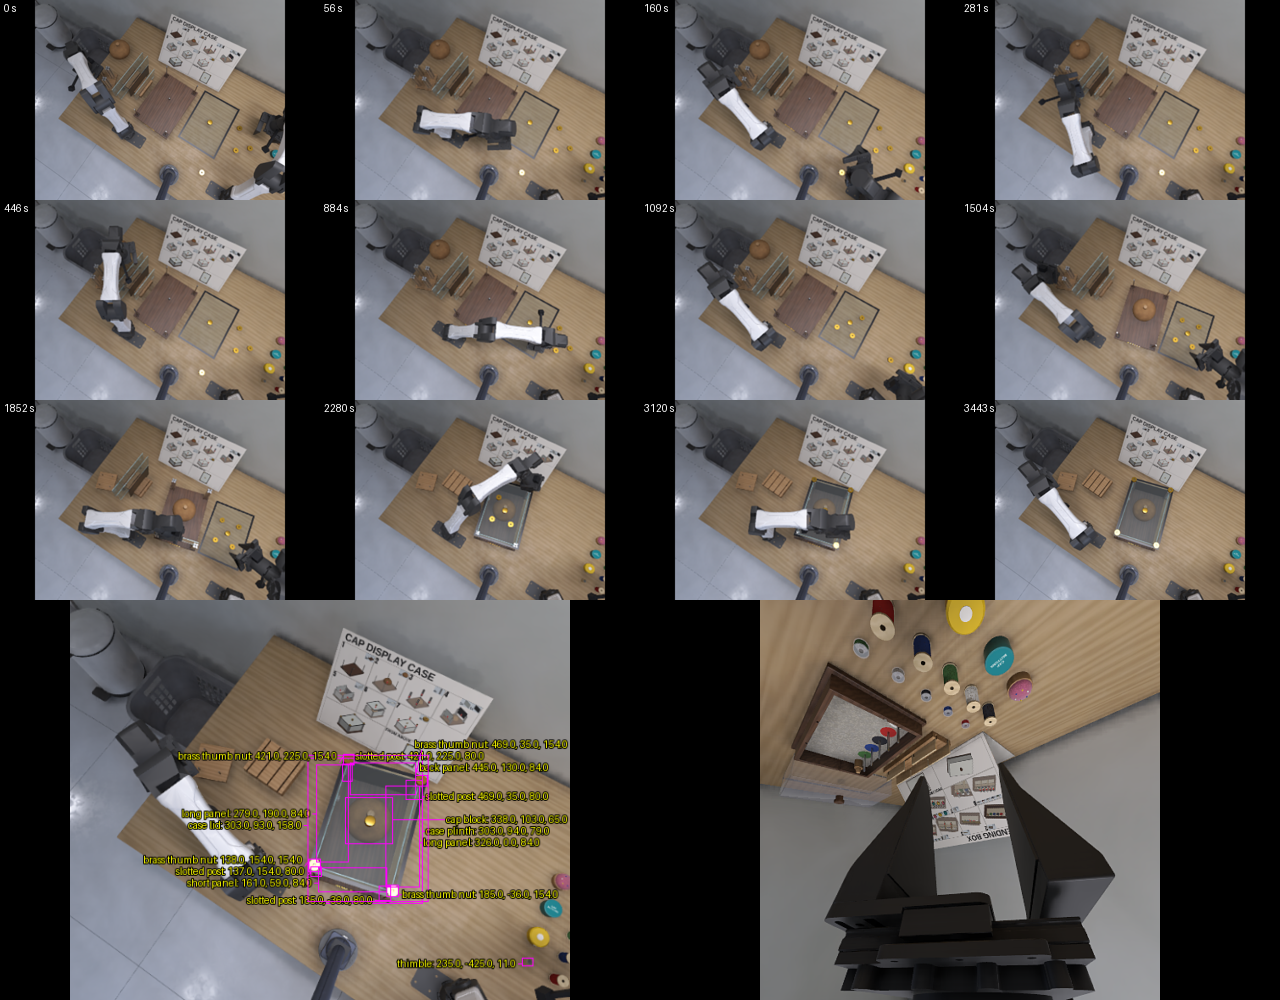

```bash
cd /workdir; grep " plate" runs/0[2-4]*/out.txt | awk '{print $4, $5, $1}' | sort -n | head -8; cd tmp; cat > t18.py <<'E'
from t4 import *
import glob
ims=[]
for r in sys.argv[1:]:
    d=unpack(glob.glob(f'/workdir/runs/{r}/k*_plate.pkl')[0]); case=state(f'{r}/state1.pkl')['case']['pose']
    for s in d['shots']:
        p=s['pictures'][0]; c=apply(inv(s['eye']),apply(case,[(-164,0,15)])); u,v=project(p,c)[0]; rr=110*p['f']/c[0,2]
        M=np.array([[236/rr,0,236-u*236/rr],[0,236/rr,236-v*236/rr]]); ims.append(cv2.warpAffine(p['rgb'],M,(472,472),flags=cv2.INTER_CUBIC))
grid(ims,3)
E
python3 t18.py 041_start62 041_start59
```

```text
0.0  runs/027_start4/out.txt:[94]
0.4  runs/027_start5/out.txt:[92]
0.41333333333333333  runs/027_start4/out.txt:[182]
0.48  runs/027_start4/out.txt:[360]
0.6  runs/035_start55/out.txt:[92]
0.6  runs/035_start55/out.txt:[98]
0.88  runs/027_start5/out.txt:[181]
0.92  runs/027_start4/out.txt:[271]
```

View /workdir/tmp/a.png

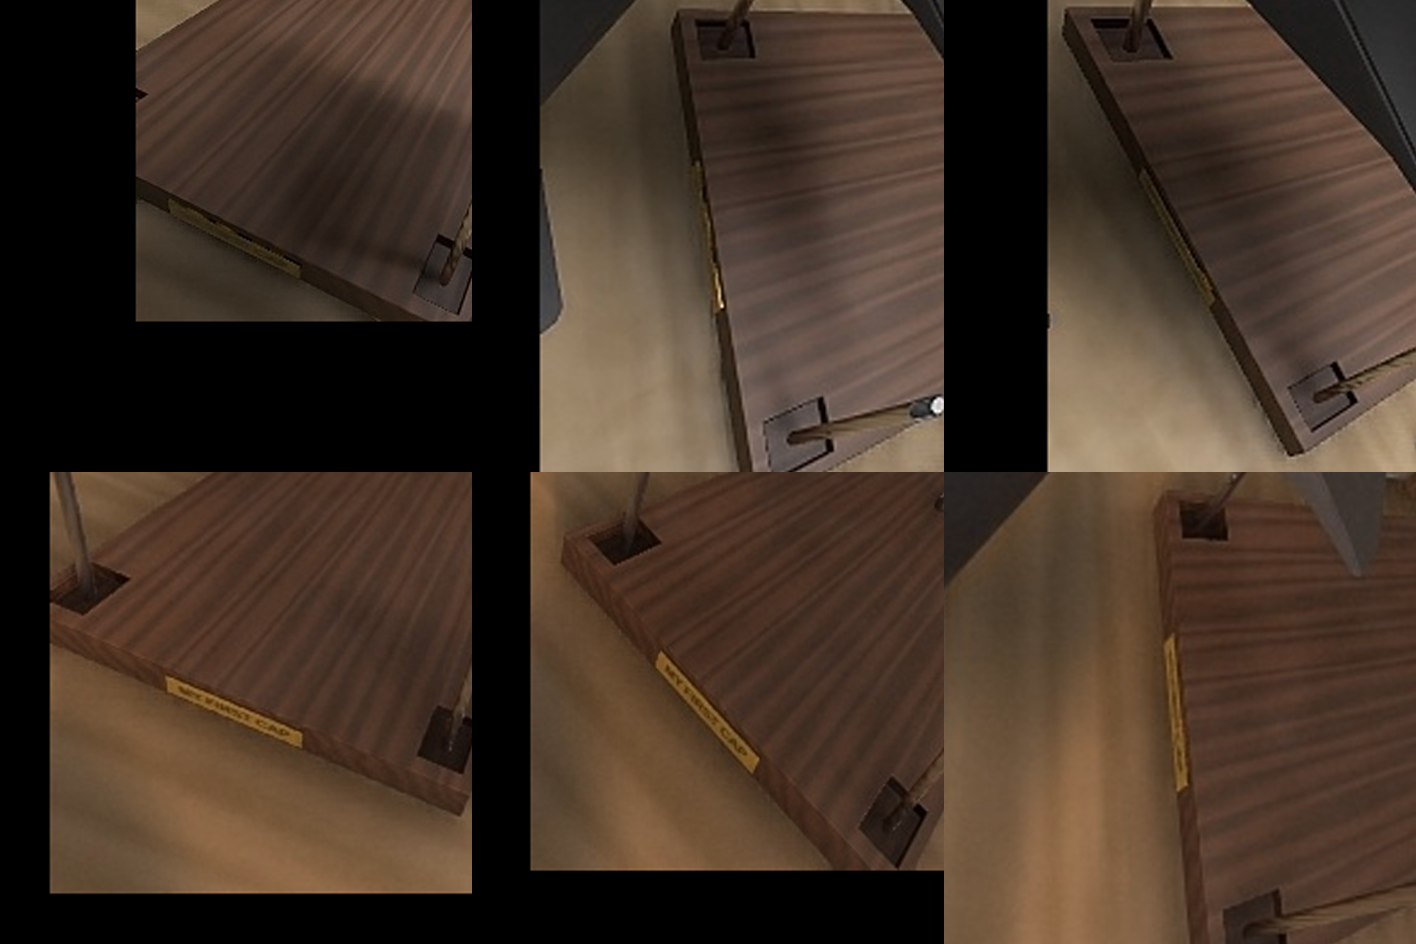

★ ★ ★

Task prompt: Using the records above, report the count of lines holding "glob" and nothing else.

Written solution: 2